Loi MAPTAM

Intervention d’Isabelle WIRTH, conseillère municipale « Villabé choisit le bon sens »
Conseil municipal du 27 novembre 2014

Loi MAPTAM

 
Moderniser l'organisation locale est une vraie priorité. Avec plus de 36 700 communes, 100 départements, des régions, des agglomérations, des syndicats intercommunaux, le "millefeuille" des collectivités locales est devenu illisible.


Une réforme est essentielle pour l’avenir de notre pays, et pour l’avenir de chacun d’entre nous.
Néanmoins la loi MAPTAM telle quelle nous est exposée, montre des incohérences et suscite des questions à ce jour sans réponses. Le groupe «  Villabé choisit le Bon Sens » n’a donc pas assez d’éléments pour se positionner. 

Prenons 5 exemples.

Le domaine de la proximité


Il est important que les habitants puissent rencontrer facilement ceux qui prennent les décisions et puissent les alerter directement lorsqu’un dysfonctionnement vient à se manifester. Comment vont se produire ces liens de proximité dans ce gigantesque découpage ?

Le domaine des finances

Ce regroupement est synonyme de partage aussi bien pour les recettes que pour les dettes. Alors que certaines communes s’efforcent de maîtriser les dépenses et le niveau de la dette, d’autres ont fait des choix différents.  Quelles seront les conséquences directes de ce regroupement sur la fiche d’impôt pour les Villabéens ?

Le domaine du Plan local d’urbanisme. (PLU)

La loi MAPTAM opère de profonds bouleversements notamment dans l’exercice de la compétence du Plan local d’urbanisme (PLU). Or, on sait que le PLU encadre les interventions en matière d’urbanisme, oriente et fabrique la ville de demain. Quelles garanties a-t-on que ce regroupement apporte un mieux vivre aux Villabéens?

Le domaine du périmètre concernant les territoires regroupés

On peut s’interroger sur les raisons qui ont poussé le Préfet de Région à faire le choix de regrouper 48 communes soit plus de 500 000 habitants pour ce qui nous concerne, quand la loi MAPTAM (Modernisation de l’Action Publique Territoriale et d’Affirmation des Métropoles) fixe le seuil minimum des nouvelles agglomérations à 200 000 habitants.
Quelles sont les cohérences entre ses 48 communes parfois très différentes ? Comment faire vivre la proximité dans un ensemble qui représente quatre fois la superficie de Paris et où les distances entre les communes iront jusqu’à 50 km ?


Une autre question touchant le périmètre m’étonne. Jusqu’à présent à moins que je ne me trompe, il est très difficile de quitter une agglomération. Alors comment expliquer ce qui va se passer concernant la Communauté d'Agglomération Les Lacs de l'Essonne créée en 2003 et comportant les villes de Viry-Châtillon et Grigny ?  En effet, le préfet de région propose la séparation des communes de Grigny et de Viry-Châtillon.  Grigny viendrait avec nous et Viry-Châtillon intégrerait le secteur allant de Savigny à Yerres. Pourquoi un tel découpage ? Pourquoi ce périmètre a-t-il été arrêté en dehors de toute concertation ?
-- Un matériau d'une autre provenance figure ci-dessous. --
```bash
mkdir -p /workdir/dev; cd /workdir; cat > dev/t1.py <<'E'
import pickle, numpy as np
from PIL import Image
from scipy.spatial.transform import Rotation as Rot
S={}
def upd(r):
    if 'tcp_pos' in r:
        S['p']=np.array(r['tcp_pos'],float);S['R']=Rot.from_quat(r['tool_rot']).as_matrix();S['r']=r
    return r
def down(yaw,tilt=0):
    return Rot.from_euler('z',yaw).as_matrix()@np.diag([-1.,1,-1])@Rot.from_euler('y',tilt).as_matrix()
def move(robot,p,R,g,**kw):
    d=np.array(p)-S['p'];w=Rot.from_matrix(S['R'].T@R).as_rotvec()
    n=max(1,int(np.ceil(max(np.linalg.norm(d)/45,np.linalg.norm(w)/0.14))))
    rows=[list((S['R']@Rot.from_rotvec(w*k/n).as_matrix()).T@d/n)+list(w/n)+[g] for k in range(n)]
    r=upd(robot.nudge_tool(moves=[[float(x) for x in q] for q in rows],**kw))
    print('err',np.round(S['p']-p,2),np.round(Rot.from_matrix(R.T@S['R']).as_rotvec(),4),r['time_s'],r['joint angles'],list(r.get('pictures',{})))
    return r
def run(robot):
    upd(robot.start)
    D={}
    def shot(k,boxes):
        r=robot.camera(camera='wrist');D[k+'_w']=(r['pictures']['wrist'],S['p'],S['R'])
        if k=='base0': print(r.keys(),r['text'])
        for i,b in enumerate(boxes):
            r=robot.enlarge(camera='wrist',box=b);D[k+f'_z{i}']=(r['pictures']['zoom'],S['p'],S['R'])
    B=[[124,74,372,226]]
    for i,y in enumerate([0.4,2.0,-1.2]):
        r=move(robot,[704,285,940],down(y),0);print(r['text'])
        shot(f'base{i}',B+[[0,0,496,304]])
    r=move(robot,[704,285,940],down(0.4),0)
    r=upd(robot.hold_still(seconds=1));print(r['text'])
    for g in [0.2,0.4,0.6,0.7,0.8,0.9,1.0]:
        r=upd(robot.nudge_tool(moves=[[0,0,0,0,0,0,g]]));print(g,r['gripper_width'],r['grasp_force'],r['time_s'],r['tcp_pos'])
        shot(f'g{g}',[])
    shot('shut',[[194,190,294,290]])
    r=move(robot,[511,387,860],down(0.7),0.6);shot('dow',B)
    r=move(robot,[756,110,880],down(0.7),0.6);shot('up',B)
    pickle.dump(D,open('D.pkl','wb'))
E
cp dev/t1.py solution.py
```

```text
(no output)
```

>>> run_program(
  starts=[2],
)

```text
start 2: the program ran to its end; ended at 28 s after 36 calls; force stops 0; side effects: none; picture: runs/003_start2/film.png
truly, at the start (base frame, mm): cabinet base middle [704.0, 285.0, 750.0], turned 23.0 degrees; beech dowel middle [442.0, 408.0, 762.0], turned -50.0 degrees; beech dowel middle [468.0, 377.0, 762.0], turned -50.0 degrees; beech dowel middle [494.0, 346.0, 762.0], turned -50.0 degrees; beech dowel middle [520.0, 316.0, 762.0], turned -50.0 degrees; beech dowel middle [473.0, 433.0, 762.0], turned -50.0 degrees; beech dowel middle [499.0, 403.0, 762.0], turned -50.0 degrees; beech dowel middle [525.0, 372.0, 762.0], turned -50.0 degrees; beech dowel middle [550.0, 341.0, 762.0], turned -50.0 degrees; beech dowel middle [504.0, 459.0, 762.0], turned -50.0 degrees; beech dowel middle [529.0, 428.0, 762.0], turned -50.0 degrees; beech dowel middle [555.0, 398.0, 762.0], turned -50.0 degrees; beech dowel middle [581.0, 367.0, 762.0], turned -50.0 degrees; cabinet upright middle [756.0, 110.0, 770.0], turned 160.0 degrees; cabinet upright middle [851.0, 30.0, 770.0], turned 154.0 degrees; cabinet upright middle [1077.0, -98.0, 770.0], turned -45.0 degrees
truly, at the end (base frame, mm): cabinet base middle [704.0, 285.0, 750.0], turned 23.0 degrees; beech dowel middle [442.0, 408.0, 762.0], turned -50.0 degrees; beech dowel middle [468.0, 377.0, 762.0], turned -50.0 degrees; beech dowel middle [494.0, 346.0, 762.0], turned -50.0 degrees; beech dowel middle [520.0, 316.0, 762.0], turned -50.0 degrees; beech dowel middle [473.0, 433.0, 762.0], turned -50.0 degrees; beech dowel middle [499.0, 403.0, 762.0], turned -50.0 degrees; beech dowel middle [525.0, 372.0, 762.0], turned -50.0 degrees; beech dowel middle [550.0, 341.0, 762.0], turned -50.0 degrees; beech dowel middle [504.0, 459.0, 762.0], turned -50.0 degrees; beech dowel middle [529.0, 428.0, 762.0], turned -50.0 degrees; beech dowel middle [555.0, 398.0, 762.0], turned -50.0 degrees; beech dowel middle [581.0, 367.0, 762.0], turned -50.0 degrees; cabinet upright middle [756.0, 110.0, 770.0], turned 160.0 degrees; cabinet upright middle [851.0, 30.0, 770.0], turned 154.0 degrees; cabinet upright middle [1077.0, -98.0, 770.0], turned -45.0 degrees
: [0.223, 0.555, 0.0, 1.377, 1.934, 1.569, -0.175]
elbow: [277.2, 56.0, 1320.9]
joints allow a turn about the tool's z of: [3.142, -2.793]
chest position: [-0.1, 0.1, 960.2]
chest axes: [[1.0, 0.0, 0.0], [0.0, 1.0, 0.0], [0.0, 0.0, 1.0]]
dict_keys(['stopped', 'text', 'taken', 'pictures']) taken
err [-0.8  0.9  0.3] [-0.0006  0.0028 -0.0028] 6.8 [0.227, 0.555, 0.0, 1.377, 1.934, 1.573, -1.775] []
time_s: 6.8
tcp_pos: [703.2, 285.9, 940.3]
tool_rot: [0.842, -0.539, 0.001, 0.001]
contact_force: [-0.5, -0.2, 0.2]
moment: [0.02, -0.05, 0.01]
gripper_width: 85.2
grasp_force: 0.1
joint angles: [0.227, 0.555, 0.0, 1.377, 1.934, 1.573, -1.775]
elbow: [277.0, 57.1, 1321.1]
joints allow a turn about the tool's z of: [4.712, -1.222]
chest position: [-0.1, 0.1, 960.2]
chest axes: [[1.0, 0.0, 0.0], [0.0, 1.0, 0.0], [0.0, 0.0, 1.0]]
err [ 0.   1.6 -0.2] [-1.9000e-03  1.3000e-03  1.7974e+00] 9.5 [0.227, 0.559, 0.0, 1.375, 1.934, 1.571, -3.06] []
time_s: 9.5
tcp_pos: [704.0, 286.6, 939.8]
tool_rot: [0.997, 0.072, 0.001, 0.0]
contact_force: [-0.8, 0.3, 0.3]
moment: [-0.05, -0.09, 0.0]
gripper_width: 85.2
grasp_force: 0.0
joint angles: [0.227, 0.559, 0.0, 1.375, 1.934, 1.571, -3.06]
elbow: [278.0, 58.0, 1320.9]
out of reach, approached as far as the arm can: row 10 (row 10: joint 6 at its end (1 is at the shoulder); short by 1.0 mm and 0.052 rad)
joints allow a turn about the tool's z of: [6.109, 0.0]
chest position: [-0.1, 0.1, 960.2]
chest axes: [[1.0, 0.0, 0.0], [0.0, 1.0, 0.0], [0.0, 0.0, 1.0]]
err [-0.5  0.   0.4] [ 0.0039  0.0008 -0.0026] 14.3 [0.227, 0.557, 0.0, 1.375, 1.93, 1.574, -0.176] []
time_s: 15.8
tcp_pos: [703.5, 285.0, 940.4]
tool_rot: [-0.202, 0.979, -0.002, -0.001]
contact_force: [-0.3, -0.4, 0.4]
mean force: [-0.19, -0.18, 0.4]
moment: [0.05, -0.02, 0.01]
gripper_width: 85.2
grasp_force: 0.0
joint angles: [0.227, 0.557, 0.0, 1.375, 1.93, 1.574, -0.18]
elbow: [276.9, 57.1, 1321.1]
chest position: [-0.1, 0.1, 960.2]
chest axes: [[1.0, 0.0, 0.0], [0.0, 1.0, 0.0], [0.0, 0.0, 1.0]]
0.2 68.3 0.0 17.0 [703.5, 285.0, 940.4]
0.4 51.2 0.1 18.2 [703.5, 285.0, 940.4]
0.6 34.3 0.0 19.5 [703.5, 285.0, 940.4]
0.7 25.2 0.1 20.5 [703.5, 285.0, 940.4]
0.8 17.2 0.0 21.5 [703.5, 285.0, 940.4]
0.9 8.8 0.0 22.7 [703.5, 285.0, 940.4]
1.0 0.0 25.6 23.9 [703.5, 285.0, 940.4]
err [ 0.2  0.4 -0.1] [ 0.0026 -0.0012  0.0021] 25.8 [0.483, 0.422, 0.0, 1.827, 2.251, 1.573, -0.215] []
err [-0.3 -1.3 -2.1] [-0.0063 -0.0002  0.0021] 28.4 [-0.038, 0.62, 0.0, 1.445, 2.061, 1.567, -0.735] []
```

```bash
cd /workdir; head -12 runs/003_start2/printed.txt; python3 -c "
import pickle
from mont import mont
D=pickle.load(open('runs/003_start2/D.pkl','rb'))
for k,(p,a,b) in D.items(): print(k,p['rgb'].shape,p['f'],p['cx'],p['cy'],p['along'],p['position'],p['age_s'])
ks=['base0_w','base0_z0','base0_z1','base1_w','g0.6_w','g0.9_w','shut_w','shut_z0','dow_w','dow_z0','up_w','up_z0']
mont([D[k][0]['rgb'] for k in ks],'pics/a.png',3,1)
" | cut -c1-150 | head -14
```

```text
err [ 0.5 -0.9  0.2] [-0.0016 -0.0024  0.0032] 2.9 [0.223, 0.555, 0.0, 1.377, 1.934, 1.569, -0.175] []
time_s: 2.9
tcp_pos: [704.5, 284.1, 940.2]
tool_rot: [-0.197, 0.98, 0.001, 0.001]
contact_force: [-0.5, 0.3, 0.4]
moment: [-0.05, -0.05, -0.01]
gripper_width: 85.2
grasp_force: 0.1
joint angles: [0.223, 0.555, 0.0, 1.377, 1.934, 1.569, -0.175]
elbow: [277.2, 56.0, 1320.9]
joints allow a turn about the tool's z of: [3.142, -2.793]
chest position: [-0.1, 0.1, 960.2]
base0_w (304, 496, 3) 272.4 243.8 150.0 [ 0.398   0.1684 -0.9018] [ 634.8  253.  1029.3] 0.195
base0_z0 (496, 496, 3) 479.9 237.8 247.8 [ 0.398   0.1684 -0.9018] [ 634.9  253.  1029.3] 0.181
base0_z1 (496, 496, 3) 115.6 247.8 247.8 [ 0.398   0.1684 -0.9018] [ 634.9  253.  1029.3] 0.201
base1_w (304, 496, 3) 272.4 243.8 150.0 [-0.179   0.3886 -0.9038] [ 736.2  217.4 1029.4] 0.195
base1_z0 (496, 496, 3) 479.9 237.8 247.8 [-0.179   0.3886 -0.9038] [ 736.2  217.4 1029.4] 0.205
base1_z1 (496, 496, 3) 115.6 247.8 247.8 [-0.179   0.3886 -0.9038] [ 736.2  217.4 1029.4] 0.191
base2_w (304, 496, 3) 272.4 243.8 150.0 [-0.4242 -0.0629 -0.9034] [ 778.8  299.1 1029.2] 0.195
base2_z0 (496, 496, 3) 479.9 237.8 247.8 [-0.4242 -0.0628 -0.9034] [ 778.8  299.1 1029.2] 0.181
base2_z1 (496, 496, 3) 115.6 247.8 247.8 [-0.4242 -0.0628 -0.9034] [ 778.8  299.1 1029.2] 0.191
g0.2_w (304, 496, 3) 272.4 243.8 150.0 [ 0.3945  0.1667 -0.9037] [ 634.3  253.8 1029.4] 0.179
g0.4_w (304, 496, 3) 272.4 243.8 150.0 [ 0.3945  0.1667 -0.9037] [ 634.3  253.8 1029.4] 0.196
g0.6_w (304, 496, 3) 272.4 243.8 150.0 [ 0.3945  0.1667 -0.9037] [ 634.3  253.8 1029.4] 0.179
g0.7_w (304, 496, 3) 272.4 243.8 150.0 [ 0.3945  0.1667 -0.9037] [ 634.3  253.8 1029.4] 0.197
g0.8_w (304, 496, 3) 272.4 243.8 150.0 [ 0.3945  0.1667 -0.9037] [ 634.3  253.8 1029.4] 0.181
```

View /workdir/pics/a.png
Le domaine de la représentativité

Le fonctionnement même de telles entités territoriales soulève de nombreuses interrogations.
Si ce découpage était adopté en l'état, cette nouvelle agglomération compterait 90 conseillers communautaires, avec un représentant unique pour chaque commune de moins de 10.000 habitants (ce qui est notre cas).
Quel sera le poids de la commune de Villabé (n’ayant qu’un seul représentant) dans les décisions finales ?

 
Ainsi, devant le déficit de tous ces éléments d’information, mais également par manque d’études d’impacts quant aux conséquences en matière de fiscalité, de transfert de compétences, de ressources humaines concernant la commune de Villabé, le groupe  « Villabé choisit le Bon Sens » s’abstiendra.